Supervisor comment: 'good essays answer the question rather than being a memory dump'
Supervisor feedback suggests that students often receive a lower grade than they expected because their essay failed to focus on the question in hand. You may have:
- answered the question you wish you had been asked
- assumed the reader has prior knowledge and neglected to outline basic concepts
- relied heavily on lecture notes which approached the topic from a different perspective
- adopted a common A-Level exam strategy of 'brain-dumping' on a particular topic to accumulate marks
Relevance to the question throughout the essay is essential at university.
Useful links and references:
- Creme, P. & Lea, M., 2007: Writing at University a guide for students. 2nd ed. OUP. Chapter 2: First thoughts on writing assignments & Chapter 4: Beginning with the title are especially relevant. Includes an example of an extremely detailed handwritten mindmap on page 62.

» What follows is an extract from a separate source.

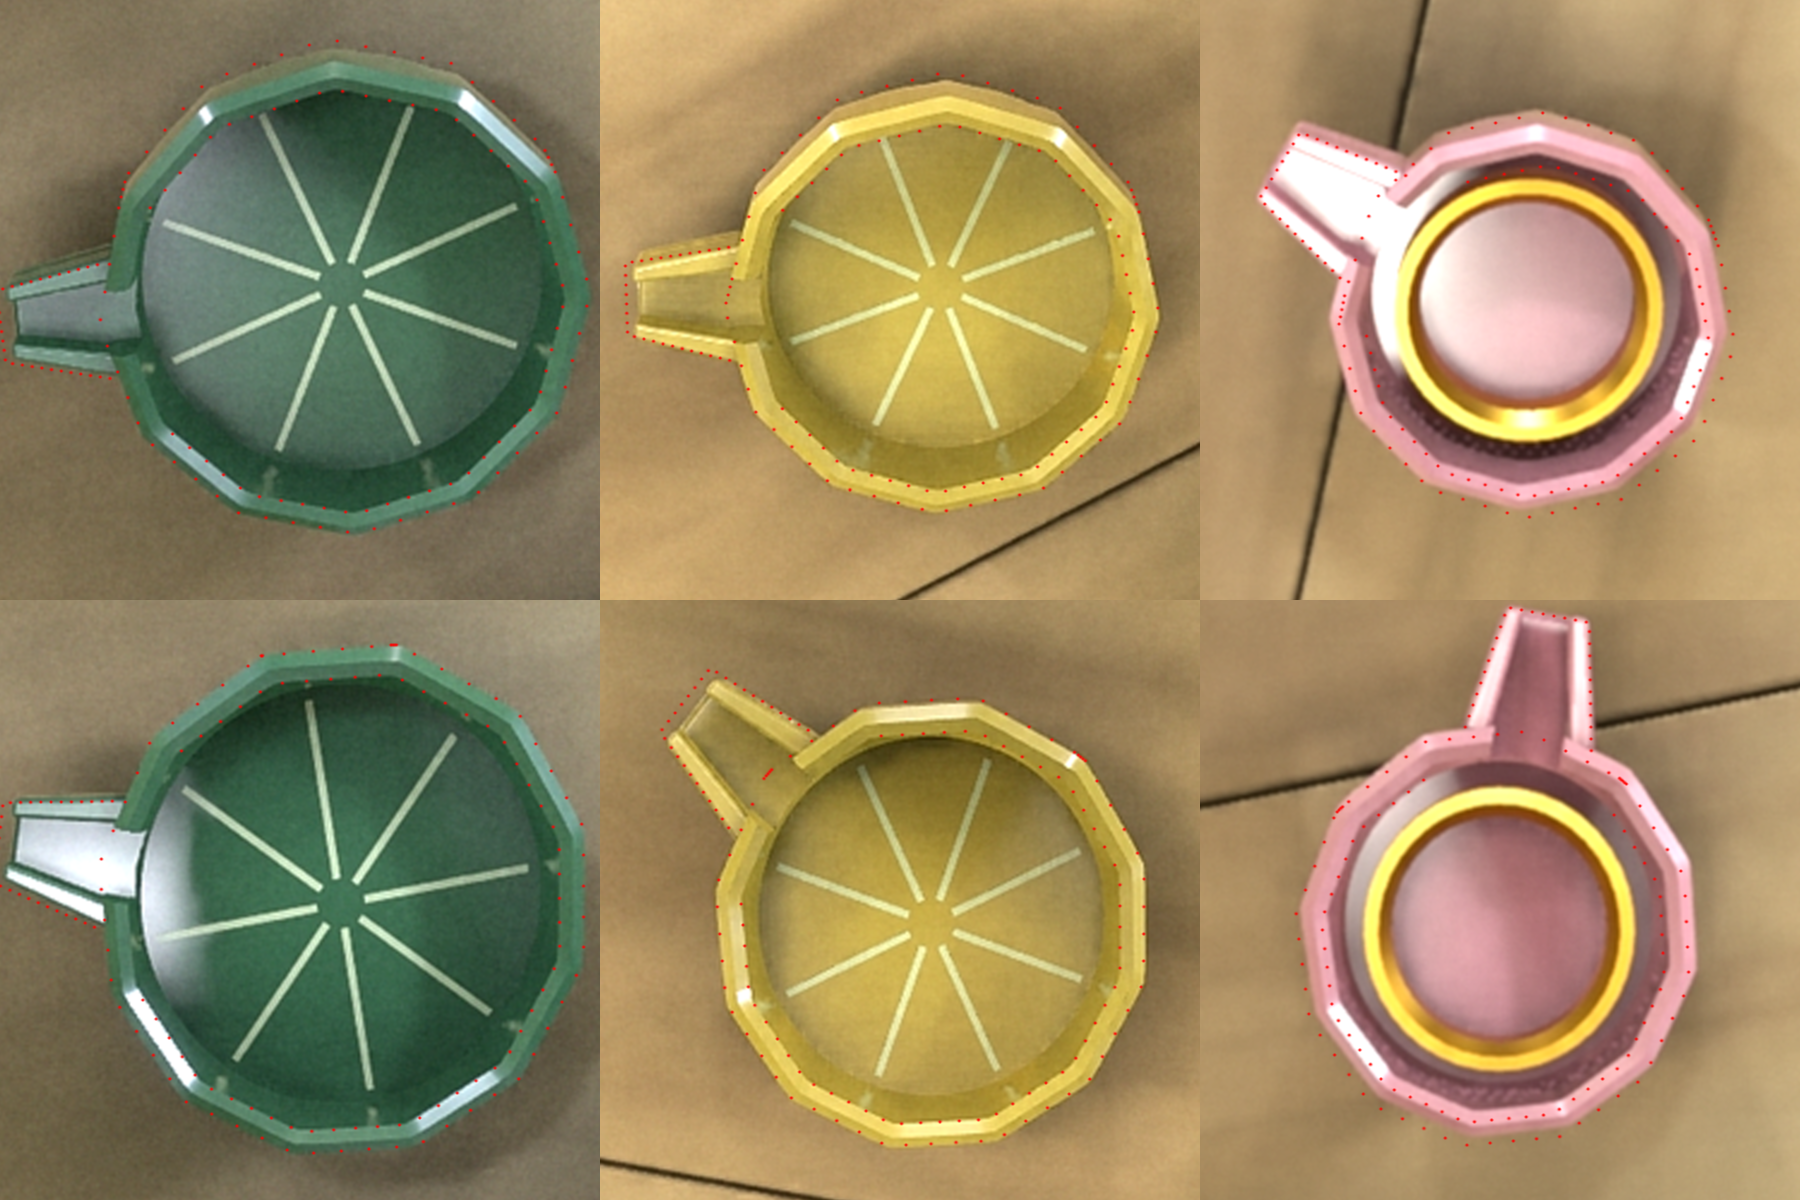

- Barrass, R., 2007: Scientists must write. 2nd ed. London Routledge. See especially chapter 5, Think- Plan-Write-Revise. Generic focus with all types of writing covered but the principals of planning and organisation remain relevant. Find this in the UL
- Soles, D., 2005: The Academic Essay. How to plan, draft, write and revise. 2nd ed. Studymates. Well formatted, with every topic covered using a range of exemplars from a variety of disciplines. Use the 'one minute overviews' to find the sections which are most relevant to you.
- Writing Essays in Higher Education. A guide for students by students. Writenow, Assessment Plus booklet. Available here. (accessed 13.08.2009.) Valuable all-encompassing advice on managing the transition to writing in higher education.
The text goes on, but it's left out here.